The young education advocacy activist demonstrates how he had to replace a more complicated notion and interpretation of freedom with a more basic concept of the rule of law, once he found himself stripped of his liberty and security: “If before prison my preoccupation with complex aspects of freedom tied me to post-constructionists like Gilles Deleuze and Michel Foucault, the prison experience has made me sympathetic to John Locke and Thomas Hobbs- their main preoccupations were the law and the social contract.”
Zia Nabavi describes his conditions in Karoun prison: “At times I feel like I am living on the brink of what distinguishes a human’s life from an animal’s.”

Zia Nabavi claims that his “biggest talent in social relationships” is his ability to speak the same language as people with differing interests and tastes from him. He says: “…during my student years, I was the connecting point between people who had different, and at times opposing views.” He continues that he discovered the concept of sympathy when he was not allowed to talk or express his views during detention and interrogations. Zia believes that “when two people are involved in a conflict, they should not bring each other down to the subject of the conflict…because [a conflict] situation has the potential of exploding into violence.”

Zia Nabavi then goes on to share his take on the various political and civil activists he met in prison.

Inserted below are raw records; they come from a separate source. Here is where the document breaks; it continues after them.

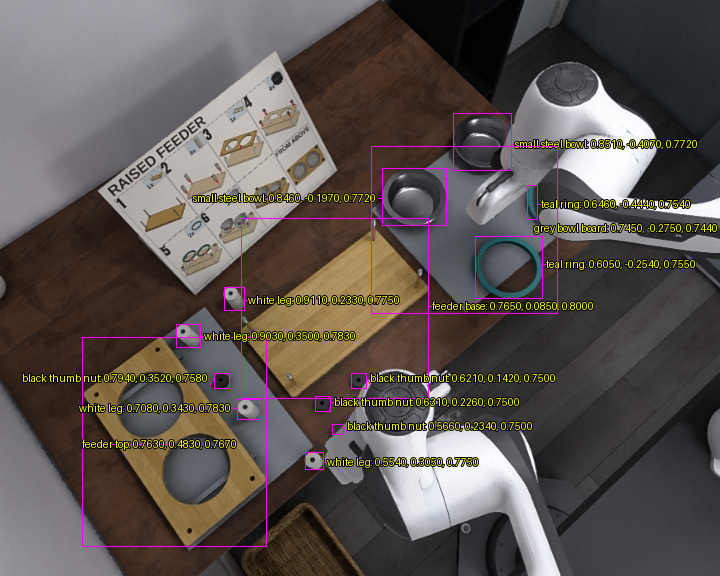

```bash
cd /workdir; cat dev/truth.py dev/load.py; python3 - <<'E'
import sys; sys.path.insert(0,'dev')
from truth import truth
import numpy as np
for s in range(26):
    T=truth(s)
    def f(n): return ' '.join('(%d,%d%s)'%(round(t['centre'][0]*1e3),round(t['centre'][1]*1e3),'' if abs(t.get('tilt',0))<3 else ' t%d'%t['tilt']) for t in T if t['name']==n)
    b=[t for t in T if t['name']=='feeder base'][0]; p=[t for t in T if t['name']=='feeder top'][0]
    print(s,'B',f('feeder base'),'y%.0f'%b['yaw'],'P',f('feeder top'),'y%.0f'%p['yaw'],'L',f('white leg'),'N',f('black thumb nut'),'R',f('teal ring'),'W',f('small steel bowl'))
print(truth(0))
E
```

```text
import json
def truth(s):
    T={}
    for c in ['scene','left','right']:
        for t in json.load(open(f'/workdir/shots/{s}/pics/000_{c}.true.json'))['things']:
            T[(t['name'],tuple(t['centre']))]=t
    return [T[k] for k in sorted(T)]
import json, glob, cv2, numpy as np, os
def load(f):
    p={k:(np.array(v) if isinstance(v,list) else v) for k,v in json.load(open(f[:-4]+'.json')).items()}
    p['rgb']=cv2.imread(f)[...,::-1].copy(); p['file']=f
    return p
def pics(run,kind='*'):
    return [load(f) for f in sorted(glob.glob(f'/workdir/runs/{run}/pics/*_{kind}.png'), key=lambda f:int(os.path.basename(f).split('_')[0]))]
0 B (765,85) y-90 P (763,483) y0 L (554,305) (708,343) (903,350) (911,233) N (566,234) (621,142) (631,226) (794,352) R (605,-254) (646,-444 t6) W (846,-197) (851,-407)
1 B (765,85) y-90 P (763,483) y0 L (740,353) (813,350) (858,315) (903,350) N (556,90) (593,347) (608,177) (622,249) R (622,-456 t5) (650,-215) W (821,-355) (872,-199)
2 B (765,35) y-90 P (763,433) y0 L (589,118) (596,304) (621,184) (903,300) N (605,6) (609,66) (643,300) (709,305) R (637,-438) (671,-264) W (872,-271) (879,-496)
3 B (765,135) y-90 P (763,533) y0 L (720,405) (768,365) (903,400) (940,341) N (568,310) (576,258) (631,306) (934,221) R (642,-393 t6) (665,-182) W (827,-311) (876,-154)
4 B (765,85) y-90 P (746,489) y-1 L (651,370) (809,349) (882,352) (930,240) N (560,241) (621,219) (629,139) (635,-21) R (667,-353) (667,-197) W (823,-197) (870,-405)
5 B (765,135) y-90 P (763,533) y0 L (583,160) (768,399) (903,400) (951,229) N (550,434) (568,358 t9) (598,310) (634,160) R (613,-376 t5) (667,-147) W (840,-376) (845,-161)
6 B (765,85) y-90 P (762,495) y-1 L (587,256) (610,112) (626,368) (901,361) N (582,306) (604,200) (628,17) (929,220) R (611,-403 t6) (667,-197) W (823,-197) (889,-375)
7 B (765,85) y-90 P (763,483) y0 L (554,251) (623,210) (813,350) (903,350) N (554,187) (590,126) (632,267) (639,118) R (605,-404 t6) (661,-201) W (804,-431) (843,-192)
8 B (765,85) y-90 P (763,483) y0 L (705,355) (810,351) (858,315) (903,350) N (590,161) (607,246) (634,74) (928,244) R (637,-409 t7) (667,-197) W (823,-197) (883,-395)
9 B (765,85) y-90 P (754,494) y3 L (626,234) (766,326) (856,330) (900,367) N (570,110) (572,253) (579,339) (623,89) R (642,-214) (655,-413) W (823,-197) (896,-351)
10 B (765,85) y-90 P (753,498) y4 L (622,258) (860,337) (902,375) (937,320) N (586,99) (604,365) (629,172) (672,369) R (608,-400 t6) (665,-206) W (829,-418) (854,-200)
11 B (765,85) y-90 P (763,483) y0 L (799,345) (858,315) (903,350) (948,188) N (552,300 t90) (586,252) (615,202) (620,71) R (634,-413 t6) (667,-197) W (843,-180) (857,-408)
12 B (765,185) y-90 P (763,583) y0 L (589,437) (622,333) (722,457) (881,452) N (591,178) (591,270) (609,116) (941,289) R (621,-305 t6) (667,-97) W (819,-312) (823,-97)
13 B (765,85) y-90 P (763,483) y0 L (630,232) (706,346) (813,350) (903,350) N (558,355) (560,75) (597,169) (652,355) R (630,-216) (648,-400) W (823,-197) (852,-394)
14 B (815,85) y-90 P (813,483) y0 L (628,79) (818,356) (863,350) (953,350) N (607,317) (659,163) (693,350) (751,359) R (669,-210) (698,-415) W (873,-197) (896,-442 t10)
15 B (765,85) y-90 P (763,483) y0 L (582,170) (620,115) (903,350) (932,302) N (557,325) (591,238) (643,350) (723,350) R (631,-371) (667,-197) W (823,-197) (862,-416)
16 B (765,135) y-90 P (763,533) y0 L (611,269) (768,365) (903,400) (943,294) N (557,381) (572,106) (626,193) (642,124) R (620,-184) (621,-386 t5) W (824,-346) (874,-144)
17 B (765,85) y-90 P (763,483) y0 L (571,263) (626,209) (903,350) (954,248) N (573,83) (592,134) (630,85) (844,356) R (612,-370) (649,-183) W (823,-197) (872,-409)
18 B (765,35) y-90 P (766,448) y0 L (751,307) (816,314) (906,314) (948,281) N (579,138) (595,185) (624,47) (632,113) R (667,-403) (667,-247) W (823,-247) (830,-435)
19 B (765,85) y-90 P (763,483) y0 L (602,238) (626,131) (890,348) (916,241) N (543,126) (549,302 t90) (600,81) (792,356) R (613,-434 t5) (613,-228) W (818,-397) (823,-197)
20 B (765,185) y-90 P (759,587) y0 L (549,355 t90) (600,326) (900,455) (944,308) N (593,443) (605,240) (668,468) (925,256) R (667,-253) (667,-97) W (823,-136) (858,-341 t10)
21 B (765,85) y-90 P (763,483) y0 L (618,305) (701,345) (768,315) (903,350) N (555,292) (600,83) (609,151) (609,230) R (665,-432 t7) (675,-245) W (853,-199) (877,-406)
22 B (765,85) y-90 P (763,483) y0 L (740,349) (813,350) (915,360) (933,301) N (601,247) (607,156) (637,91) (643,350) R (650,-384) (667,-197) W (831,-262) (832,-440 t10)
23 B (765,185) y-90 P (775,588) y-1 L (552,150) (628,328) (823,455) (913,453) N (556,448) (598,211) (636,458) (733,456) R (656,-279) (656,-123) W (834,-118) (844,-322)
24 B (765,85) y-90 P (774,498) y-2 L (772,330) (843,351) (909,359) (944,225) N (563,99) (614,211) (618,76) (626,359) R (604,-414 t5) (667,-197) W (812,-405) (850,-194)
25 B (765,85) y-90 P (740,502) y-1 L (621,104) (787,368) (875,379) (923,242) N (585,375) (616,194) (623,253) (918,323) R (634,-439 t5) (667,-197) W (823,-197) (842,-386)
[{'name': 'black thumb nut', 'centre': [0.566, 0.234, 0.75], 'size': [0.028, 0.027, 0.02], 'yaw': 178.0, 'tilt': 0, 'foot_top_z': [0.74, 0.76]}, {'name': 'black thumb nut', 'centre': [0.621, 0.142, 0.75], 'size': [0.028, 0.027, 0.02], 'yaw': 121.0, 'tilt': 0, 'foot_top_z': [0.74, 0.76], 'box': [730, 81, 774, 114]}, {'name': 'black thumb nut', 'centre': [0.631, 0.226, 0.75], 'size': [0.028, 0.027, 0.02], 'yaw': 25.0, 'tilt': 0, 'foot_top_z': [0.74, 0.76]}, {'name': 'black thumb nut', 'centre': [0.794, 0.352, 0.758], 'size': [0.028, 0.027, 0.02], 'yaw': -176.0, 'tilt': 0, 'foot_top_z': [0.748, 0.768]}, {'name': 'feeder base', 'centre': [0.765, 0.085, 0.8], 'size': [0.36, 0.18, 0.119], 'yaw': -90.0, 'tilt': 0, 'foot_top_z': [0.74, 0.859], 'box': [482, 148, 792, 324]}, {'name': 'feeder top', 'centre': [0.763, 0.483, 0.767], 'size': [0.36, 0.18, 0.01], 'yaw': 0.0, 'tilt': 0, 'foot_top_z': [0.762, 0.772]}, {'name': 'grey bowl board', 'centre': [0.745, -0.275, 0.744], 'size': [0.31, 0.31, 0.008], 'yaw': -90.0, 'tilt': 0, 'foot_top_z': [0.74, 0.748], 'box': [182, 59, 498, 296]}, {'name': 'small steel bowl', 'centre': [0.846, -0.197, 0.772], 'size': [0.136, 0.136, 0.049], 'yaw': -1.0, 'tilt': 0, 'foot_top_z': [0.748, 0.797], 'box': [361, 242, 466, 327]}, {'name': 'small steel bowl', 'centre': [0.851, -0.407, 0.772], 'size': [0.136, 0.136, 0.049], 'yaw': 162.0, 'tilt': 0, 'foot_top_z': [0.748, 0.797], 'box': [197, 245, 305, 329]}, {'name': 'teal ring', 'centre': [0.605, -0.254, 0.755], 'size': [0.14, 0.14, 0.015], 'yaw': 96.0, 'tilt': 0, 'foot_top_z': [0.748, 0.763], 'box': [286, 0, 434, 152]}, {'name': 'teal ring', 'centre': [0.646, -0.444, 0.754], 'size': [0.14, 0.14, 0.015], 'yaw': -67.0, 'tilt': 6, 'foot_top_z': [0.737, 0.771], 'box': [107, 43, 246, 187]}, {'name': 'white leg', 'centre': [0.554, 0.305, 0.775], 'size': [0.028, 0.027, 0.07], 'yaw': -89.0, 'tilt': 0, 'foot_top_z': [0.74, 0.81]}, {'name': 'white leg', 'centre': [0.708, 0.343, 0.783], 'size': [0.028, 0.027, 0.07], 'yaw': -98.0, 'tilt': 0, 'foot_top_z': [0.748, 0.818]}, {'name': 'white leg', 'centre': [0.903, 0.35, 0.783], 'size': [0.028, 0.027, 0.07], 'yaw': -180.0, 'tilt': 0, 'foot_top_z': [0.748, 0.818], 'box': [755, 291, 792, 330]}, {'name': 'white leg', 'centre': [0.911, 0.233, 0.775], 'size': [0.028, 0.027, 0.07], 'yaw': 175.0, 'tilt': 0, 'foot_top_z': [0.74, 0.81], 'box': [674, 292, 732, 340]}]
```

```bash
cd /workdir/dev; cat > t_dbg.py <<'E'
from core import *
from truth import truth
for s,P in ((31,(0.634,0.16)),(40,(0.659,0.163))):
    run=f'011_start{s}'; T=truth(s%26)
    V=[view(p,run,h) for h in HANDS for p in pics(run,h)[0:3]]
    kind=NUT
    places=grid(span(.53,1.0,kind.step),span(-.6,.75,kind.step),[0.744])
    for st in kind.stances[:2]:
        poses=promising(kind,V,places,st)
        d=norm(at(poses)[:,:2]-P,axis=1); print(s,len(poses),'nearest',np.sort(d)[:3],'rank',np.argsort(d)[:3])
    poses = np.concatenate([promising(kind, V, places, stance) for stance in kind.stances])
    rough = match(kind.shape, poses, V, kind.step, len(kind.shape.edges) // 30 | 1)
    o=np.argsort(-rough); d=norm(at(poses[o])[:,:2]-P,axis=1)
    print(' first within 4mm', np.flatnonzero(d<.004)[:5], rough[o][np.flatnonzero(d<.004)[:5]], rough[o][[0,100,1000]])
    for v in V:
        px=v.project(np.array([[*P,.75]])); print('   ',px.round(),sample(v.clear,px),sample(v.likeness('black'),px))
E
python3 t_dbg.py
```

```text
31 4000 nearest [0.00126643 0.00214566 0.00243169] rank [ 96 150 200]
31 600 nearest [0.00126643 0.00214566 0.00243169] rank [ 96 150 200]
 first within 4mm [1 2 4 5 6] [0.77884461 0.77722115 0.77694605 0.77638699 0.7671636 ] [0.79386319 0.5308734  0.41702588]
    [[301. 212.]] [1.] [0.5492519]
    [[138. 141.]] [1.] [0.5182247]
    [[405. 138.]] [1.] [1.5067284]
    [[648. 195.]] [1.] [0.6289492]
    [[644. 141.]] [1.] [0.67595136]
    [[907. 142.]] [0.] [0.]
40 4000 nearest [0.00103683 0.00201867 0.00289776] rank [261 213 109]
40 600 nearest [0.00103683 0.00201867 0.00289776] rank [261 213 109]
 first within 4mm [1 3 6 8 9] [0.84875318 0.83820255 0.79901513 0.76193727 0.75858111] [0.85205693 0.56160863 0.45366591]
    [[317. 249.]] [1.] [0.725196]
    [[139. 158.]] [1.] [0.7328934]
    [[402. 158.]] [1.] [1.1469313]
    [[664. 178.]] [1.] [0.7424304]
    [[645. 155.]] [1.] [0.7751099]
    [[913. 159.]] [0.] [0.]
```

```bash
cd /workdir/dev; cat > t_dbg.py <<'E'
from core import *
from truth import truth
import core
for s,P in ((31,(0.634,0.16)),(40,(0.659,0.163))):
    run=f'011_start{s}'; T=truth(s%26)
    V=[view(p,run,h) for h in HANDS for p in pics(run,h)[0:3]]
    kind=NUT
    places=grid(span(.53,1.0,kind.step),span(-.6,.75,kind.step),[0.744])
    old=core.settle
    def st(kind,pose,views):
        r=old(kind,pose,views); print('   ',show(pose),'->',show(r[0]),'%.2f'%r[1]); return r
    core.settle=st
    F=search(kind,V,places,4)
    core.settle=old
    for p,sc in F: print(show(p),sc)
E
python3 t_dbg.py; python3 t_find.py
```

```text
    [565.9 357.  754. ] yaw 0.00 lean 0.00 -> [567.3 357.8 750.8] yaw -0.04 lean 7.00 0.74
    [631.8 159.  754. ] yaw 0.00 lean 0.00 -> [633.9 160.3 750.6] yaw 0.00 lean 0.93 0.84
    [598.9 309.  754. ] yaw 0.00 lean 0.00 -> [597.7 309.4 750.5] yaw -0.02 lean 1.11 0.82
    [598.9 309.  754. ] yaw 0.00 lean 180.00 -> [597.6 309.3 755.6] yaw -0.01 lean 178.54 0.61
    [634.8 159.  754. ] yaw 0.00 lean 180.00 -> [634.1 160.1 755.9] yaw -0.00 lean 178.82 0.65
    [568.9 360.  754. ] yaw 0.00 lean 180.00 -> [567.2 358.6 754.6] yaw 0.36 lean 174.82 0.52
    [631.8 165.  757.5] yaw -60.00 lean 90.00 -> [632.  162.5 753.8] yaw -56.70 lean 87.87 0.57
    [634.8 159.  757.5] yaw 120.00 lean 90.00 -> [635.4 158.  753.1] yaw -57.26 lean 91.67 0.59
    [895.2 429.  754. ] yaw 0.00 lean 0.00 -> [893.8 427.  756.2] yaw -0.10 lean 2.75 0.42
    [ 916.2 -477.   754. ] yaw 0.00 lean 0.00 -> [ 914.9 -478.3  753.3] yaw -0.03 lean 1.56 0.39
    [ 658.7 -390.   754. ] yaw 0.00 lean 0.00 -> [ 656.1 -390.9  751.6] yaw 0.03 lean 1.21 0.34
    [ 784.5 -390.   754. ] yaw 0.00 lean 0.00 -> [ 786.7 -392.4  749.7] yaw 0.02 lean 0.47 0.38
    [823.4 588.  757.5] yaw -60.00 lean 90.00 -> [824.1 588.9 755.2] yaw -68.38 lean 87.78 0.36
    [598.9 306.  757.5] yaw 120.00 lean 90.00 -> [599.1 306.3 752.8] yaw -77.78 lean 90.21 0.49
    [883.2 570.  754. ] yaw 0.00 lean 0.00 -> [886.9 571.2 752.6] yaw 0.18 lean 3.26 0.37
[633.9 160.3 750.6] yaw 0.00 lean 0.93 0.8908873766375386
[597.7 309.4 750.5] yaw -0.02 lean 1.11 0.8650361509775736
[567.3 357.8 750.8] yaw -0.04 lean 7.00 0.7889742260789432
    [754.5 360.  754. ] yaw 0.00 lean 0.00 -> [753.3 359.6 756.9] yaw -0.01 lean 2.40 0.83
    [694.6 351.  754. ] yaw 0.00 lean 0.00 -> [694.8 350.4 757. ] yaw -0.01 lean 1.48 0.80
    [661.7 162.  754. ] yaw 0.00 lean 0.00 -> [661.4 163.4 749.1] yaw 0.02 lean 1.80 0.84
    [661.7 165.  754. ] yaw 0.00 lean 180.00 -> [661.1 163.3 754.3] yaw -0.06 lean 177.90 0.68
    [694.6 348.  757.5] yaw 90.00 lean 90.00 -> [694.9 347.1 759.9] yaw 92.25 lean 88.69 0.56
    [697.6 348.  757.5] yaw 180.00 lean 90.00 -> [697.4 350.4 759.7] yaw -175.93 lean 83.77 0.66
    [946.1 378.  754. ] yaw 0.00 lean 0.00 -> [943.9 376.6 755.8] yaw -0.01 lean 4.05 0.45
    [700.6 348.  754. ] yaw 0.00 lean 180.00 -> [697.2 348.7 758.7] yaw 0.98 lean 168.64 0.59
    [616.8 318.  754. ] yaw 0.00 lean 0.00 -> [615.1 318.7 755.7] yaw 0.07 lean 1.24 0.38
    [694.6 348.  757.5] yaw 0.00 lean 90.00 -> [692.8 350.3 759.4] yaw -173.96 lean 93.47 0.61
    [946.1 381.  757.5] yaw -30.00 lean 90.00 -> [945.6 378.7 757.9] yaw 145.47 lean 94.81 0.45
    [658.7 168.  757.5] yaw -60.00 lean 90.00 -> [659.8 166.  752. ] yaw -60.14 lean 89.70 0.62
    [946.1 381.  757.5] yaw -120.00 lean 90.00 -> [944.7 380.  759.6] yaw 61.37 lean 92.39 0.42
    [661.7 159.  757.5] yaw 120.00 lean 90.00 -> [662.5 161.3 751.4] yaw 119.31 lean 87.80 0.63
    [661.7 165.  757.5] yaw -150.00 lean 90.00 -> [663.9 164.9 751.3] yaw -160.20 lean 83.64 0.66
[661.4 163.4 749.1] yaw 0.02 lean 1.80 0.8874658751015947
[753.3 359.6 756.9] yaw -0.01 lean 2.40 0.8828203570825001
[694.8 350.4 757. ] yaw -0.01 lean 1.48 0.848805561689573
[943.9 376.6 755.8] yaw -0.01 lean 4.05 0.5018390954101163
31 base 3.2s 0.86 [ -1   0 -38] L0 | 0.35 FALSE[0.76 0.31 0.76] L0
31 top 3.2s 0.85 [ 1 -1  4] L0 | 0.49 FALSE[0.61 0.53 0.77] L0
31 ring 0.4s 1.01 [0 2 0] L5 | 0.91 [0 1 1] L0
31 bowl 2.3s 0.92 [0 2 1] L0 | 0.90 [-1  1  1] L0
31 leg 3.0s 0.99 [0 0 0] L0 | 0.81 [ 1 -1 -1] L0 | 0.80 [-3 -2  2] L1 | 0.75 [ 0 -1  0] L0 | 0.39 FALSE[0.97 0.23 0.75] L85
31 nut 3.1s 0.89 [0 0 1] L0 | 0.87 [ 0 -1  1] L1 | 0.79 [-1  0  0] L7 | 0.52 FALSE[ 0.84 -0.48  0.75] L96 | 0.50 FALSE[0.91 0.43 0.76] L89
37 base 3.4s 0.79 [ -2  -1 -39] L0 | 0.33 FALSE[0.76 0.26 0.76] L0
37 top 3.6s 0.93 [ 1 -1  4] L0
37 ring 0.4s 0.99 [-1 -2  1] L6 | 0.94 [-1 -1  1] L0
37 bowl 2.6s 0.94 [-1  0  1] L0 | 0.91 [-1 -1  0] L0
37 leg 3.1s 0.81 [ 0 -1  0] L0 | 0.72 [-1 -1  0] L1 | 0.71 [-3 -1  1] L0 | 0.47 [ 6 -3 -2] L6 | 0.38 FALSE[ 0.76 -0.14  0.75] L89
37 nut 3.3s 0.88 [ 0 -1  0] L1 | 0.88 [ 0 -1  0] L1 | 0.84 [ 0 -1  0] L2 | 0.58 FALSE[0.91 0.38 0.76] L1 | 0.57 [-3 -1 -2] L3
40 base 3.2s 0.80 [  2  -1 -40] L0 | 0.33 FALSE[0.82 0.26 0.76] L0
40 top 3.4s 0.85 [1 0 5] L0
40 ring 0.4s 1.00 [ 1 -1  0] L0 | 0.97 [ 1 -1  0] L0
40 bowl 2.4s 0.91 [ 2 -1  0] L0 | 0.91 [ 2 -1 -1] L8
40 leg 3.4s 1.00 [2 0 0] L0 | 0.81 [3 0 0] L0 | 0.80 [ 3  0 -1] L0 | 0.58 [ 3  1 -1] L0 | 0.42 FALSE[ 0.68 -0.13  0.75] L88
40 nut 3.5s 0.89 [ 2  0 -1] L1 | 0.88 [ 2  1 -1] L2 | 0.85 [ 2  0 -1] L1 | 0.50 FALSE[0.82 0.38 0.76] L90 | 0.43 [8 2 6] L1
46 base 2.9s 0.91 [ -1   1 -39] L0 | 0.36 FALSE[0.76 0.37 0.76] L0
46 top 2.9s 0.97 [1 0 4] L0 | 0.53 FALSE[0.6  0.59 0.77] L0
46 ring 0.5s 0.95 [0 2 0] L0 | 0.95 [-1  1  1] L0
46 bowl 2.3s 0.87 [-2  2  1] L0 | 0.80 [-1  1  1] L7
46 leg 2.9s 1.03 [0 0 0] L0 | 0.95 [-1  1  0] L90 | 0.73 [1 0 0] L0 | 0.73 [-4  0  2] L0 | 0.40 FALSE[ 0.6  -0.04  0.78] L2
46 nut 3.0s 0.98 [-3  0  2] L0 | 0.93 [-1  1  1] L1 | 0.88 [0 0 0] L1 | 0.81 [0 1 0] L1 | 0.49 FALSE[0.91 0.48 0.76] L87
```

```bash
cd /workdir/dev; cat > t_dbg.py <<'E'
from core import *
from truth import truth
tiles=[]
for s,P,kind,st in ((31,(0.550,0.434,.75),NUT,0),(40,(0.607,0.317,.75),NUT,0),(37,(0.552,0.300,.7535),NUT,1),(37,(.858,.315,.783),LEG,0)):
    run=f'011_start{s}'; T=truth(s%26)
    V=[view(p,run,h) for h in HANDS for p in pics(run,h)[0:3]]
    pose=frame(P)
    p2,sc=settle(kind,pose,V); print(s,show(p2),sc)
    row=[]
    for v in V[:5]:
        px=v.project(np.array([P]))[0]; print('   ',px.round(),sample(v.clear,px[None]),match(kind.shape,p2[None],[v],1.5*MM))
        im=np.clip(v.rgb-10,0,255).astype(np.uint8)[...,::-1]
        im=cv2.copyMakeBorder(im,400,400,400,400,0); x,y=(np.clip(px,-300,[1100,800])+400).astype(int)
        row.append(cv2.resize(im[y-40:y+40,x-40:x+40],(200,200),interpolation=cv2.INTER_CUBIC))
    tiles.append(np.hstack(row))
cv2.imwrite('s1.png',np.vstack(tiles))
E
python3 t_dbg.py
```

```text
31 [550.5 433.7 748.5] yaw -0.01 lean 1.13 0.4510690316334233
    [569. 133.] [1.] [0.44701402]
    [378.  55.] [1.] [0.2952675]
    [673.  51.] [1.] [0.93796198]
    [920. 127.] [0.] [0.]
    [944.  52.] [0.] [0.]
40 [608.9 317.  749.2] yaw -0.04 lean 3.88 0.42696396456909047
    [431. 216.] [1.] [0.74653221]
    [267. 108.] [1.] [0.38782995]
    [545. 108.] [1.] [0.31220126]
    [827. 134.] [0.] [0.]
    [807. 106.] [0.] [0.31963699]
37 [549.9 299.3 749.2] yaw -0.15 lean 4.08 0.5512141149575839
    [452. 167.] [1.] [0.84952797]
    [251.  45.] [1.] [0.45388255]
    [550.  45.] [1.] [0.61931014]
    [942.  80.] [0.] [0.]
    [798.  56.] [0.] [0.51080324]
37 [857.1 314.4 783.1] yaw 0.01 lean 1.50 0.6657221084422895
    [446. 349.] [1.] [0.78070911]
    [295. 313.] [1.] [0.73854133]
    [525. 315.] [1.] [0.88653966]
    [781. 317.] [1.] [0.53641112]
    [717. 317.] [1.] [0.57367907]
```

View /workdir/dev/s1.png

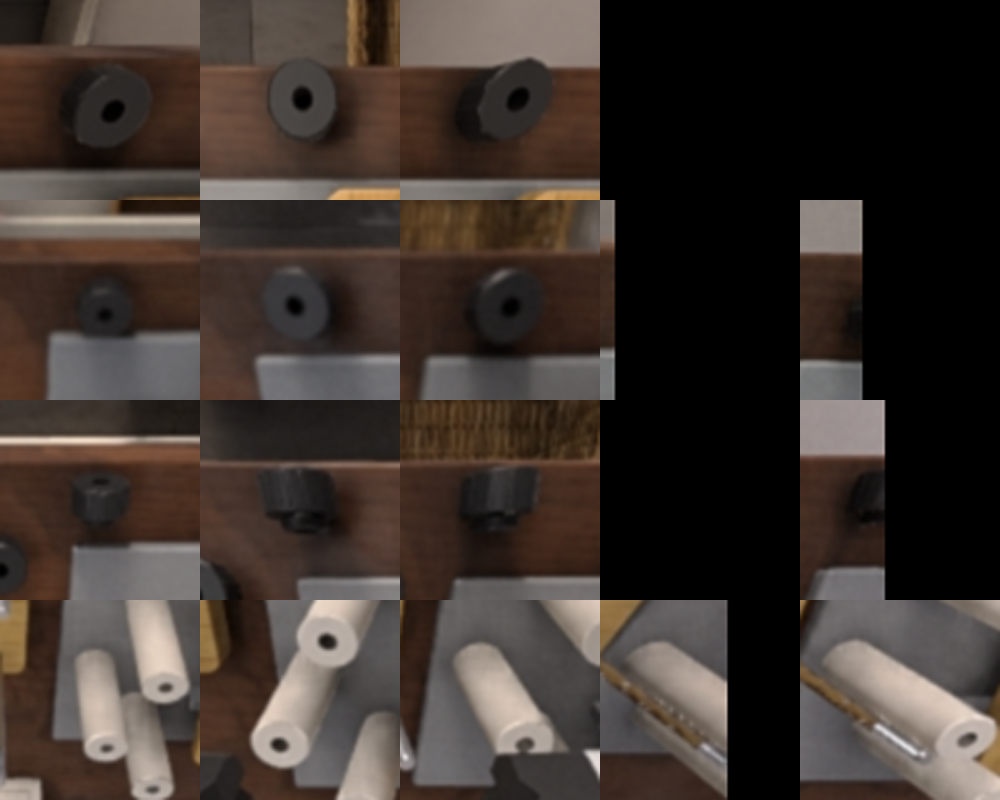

He concludes with the thought: “I have developed a very critical view toward political dissidents and the opposition in the [Iranian] society…[They] are not bad people…but it does not mean that they can be considered democratic [in their conduct and their views].”
At the end of the first section of his letter Zia Nabavi offers three characteristics he believes that a democratic person must possess:

1- The ability to enter the public domain, and take responsibility to solve the common problems of [the civil society].

2- The ability to commit to critical discussion, and respect and yield to the collective wisdom in the public decision-making processes.

3- The ability to respect the privacy of individuals, and recognize and sympathize with their differences in this area.

In the second part of his letter, Zia Nabavi engages in self-criticism, and offers an analytic critique of the issues he discussed in the first part of his letter.

The full translated text of Zia Nabavi’s letter will be published shortly.